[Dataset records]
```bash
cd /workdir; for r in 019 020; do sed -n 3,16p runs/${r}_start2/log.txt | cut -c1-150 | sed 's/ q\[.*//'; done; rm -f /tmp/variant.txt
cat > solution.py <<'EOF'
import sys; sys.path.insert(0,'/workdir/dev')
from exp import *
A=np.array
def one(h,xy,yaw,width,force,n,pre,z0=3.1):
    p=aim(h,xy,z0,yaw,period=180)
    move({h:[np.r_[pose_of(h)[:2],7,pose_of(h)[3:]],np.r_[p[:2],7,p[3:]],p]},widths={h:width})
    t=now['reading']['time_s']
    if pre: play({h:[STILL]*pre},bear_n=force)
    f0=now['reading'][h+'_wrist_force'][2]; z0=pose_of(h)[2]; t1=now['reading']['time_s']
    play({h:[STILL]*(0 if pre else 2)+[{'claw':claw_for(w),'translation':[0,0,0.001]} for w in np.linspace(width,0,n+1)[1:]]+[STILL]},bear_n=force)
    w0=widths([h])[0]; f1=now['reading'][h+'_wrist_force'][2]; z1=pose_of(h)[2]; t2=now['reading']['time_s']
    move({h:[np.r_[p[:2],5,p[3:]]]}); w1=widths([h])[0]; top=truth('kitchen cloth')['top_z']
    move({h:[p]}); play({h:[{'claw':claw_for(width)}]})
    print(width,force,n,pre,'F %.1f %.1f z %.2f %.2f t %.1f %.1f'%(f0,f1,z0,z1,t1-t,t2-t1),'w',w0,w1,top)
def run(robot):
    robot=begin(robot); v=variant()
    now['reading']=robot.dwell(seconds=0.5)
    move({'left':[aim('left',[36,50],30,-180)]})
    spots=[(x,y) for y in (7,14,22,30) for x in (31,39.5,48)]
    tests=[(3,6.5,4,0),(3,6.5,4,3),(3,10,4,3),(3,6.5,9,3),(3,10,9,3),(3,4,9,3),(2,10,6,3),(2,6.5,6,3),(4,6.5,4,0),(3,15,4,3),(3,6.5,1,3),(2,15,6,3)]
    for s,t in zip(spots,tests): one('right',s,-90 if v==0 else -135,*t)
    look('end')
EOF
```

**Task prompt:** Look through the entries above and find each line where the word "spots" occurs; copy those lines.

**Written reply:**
    spots=[(x,y) for y in (7,14,22,30) for x in (31,39.5,48)]
    for s,t in zip(spots,tests): one('right',s,-90 if v==0 else -135,*t)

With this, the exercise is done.